Rudy: I talk to them about who bin Laden is, and we also talk about the people we know who died.
Oprah: Have you managed to maintain a solid relationship with your children in spite of the split?
Rudy: Oh, yes. I've missed only one of Andrew's football games, and that was on the first weekend after September 11.
Oprah: I don't know, Mayor—you might be Superman! You're trying to make it to all the funerals while still carrying on with daily business.
Rudy: No, I'm just very lucky. And my son plays early in the morning.
Oprah: What has it meant for you to have Judith in your life during this time?
Rudy: It has been enormously important. She's been with me through two life-threatening experiences—prostate cancer and this. In some ways, cancer was more difficult to deal with because it was more personal. I didn't have a lot of people to share it with.

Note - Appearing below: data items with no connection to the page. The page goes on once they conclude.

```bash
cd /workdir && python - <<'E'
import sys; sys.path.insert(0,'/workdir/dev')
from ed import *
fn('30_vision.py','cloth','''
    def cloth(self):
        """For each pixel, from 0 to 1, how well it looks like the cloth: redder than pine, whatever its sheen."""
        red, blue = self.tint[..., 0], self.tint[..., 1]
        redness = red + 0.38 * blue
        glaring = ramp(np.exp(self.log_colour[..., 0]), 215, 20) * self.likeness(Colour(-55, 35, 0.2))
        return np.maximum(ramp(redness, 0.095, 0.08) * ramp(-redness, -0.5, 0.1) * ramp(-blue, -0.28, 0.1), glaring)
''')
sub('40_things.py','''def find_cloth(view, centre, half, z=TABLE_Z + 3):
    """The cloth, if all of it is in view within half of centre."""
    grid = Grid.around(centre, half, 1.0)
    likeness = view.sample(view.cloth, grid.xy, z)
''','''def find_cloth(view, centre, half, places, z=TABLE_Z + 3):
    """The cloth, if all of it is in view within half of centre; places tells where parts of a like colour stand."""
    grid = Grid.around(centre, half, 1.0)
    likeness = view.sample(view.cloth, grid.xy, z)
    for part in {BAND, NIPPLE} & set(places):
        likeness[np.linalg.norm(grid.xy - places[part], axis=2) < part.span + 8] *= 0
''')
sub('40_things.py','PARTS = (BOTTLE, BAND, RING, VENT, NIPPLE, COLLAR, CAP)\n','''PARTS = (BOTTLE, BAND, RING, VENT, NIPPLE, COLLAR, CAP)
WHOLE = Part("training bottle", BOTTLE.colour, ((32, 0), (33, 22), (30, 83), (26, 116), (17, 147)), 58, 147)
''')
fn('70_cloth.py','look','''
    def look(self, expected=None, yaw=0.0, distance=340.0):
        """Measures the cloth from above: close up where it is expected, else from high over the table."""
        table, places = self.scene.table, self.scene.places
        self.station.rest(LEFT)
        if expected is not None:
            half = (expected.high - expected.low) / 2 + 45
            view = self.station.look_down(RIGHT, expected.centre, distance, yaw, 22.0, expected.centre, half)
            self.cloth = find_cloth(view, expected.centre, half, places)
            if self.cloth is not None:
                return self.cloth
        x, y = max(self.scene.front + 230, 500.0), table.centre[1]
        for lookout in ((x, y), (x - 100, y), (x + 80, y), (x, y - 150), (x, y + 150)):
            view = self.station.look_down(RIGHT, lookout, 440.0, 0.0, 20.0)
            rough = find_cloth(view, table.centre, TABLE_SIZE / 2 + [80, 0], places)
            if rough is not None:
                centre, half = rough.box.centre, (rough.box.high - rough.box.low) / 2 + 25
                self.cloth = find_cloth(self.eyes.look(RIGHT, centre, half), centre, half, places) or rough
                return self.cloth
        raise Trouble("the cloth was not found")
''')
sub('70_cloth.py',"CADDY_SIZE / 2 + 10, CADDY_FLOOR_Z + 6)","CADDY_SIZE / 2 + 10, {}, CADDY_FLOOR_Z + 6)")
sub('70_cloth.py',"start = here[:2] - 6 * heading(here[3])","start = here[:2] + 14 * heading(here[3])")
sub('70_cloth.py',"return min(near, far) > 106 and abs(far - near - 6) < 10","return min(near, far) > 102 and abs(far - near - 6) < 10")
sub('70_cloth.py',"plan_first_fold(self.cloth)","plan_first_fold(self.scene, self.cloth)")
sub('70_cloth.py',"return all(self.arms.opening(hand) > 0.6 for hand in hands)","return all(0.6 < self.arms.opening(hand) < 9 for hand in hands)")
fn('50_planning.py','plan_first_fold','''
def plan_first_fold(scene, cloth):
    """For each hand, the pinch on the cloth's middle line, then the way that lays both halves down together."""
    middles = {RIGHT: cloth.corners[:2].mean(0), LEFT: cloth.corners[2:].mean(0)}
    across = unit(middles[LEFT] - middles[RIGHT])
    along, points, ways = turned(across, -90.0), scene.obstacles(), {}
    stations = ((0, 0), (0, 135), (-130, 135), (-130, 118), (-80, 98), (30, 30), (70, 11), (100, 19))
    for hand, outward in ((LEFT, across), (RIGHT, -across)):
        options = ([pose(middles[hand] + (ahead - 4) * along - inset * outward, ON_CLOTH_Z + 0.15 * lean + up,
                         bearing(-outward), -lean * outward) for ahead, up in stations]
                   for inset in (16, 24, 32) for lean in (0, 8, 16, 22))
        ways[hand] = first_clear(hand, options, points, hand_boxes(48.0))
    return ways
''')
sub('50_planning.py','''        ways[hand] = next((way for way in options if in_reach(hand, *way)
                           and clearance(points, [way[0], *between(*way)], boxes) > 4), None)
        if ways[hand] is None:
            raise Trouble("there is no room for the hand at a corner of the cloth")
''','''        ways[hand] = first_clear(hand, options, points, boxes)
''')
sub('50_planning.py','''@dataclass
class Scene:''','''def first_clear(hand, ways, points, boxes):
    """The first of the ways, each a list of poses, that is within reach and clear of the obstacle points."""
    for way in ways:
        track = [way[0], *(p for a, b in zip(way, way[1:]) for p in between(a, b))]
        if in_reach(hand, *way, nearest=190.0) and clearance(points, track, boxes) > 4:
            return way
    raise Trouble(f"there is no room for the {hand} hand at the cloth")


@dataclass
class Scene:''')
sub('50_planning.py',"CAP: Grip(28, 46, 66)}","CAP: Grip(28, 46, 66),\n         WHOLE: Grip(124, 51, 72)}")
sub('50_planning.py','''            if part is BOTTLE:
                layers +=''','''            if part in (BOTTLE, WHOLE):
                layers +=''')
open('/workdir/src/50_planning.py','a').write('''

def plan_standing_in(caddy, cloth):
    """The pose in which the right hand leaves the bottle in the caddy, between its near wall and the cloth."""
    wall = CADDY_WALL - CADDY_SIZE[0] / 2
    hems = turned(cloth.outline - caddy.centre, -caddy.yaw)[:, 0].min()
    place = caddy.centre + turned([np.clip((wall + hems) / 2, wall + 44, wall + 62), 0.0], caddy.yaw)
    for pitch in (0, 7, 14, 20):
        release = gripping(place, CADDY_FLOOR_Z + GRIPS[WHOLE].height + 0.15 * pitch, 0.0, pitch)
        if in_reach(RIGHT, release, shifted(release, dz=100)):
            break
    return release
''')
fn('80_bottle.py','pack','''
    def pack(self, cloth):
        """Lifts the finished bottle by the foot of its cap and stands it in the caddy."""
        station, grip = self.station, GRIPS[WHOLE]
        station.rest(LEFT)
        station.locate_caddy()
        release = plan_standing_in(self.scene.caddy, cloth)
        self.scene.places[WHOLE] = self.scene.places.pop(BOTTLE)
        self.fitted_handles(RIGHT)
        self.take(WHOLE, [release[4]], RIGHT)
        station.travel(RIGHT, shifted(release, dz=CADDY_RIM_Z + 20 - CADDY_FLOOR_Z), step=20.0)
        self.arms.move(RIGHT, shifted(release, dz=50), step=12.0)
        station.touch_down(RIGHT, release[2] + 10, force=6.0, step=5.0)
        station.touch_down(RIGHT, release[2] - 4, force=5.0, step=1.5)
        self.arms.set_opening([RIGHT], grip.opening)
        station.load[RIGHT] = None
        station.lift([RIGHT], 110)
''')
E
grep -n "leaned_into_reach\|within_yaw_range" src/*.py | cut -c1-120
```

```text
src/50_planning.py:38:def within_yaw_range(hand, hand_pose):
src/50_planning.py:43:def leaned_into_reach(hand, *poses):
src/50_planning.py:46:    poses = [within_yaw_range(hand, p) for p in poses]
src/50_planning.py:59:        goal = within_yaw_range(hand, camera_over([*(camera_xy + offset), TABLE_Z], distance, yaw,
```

Oprah: Was your willingness to make your cancer diagnosis public part of telling the truth for yourself?
Rudy: Yes.
Oprah: And you didn't care what anybody thought.
Rudy: No. The only time I care what people think is when I believe I've been wrong. When I can say I've been too harsh or brushed something off, I will say I'm sorry.
Oprah: Do you wish there were things in your private life that weren't so public—like the separation and divorce?
Rudy: I wish all of that was private, and I wish I could have dealt with cancer privately. So I talk about it only when I absolutely have to. The only time the private parts of someone's life are relevant is when they're affecting public performance. And just because someone is a public person doesn't mean that any part of his or her private life is open to scrutiny. If someone is doing his or her job, you have to have enough empathy to understand that we all have personal problems.